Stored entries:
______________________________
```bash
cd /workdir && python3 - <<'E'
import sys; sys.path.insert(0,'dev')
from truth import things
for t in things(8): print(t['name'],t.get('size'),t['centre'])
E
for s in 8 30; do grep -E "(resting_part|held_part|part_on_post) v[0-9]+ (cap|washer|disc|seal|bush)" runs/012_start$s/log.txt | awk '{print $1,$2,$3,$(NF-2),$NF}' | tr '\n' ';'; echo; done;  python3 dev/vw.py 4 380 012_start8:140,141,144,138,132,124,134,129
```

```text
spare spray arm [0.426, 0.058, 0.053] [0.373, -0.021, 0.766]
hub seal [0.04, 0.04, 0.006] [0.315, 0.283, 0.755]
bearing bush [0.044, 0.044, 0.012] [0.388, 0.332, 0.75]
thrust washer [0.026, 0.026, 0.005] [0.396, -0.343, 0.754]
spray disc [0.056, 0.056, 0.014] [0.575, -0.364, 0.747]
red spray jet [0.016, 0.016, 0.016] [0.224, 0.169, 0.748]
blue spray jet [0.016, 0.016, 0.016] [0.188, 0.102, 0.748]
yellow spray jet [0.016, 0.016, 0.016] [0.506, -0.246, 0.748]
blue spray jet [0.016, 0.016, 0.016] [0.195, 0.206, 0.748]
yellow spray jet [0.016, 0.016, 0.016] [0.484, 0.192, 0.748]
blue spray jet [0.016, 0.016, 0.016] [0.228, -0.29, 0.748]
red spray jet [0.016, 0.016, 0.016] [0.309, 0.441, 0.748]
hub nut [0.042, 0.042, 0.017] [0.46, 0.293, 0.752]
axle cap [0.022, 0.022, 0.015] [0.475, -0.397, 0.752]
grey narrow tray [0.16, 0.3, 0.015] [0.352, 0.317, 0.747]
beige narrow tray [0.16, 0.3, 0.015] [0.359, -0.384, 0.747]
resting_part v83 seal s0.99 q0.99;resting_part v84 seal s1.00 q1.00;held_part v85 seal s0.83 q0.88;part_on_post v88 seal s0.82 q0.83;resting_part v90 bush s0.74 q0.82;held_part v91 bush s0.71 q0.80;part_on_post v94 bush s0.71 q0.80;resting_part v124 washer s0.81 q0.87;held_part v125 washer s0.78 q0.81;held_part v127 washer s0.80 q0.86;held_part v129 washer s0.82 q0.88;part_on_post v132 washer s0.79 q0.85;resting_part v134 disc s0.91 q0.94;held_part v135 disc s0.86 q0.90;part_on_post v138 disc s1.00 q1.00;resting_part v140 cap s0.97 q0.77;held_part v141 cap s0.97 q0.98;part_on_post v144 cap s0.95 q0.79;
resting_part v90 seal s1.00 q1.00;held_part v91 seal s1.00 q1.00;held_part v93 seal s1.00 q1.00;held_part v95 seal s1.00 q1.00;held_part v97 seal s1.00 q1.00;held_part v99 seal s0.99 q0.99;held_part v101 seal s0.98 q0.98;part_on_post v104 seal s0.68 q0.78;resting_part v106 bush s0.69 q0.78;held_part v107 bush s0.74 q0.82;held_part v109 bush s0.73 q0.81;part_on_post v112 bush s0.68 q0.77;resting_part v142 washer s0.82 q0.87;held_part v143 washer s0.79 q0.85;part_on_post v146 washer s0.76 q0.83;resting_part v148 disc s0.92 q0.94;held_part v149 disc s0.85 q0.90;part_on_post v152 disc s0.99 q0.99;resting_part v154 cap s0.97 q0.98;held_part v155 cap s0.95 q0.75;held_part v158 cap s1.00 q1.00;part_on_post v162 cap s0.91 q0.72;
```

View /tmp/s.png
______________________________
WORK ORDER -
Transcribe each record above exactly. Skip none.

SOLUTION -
```bash
cd /workdir && python3 - <<'E'
import sys; sys.path.insert(0,'dev')
from truth import things
for t in things(8): print(t['name'],t.get('size'),t['centre'])
E
for s in 8 30; do grep -E "(resting_part|held_part|part_on_post) v[0-9]+ (cap|washer|disc|seal|bush)" runs/012_start$s/log.txt | awk '{print $1,$2,$3,$(NF-2),$NF}' | tr '\n' ';'; echo; done;  python3 dev/vw.py 4 380 012_start8:140,141,144,138,132,124,134,129
```

```text
spare spray arm [0.426, 0.058, 0.053] [0.373, -0.021, 0.766]
hub seal [0.04, 0.04, 0.006] [0.315, 0.283, 0.755]
bearing bush [0.044, 0.044, 0.012] [0.388, 0.332, 0.75]
thrust washer [0.026, 0.026, 0.005] [0.396, -0.343, 0.754]
spray disc [0.056, 0.056, 0.014] [0.575, -0.364, 0.747]
red spray jet [0.016, 0.016, 0.016] [0.224, 0.169, 0.748]
blue spray jet [0.016, 0.016, 0.016] [0.188, 0.102, 0.748]
yellow spray jet [0.016, 0.016, 0.016] [0.506, -0.246, 0.748]
blue spray jet [0.016, 0.016, 0.016] [0.195, 0.206, 0.748]
yellow spray jet [0.016, 0.016, 0.016] [0.484, 0.192, 0.748]
blue spray jet [0.016, 0.016, 0.016] [0.228, -0.29, 0.748]
red spray jet [0.016, 0.016, 0.016] [0.309, 0.441, 0.748]
hub nut [0.042, 0.042, 0.017] [0.46, 0.293, 0.752]
axle cap [0.022, 0.022, 0.015] [0.475, -0.397, 0.752]
grey narrow tray [0.16, 0.3, 0.015] [0.352, 0.317, 0.747]
beige narrow tray [0.16, 0.3, 0.015] [0.359, -0.384, 0.747]
resting_part v83 seal s0.99 q0.99;resting_part v84 seal s1.00 q1.00;held_part v85 seal s0.83 q0.88;part_on_post v88 seal s0.82 q0.83;resting_part v90 bush s0.74 q0.82;held_part v91 bush s0.71 q0.80;part_on_post v94 bush s0.71 q0.80;resting_part v124 washer s0.81 q0.87;held_part v125 washer s0.78 q0.81;held_part v127 washer s0.80 q0.86;held_part v129 washer s0.82 q0.88;part_on_post v132 washer s0.79 q0.85;resting_part v134 disc s0.91 q0.94;held_part v135 disc s0.86 q0.90;part_on_post v138 disc s1.00 q1.00;resting_part v140 cap s0.97 q0.77;held_part v141 cap s0.97 q0.98;part_on_post v144 cap s0.95 q0.79;
resting_part v90 seal s1.00 q1.00;held_part v91 seal s1.00 q1.00;held_part v93 seal s1.00 q1.00;held_part v95 seal s1.00 q1.00;held_part v97 seal s1.00 q1.00;held_part v99 seal s0.99 q0.99;held_part v101 seal s0.98 q0.98;part_on_post v104 seal s0.68 q0.78;resting_part v106 bush s0.69 q0.78;held_part v107 bush s0.74 q0.82;held_part v109 bush s0.73 q0.81;part_on_post v112 bush s0.68 q0.77;resting_part v142 washer s0.82 q0.87;held_part v143 washer s0.79 q0.85;part_on_post v146 washer s0.76 q0.83;resting_part v148 disc s0.92 q0.94;held_part v149 disc s0.85 q0.90;part_on_post v152 disc s0.99 q0.99;resting_part v154 cap s0.97 q0.98;held_part v155 cap s0.95 q0.75;held_part v158 cap s1.00 q1.00;part_on_post v162 cap s0.91 q0.72;
```

View /tmp/s.png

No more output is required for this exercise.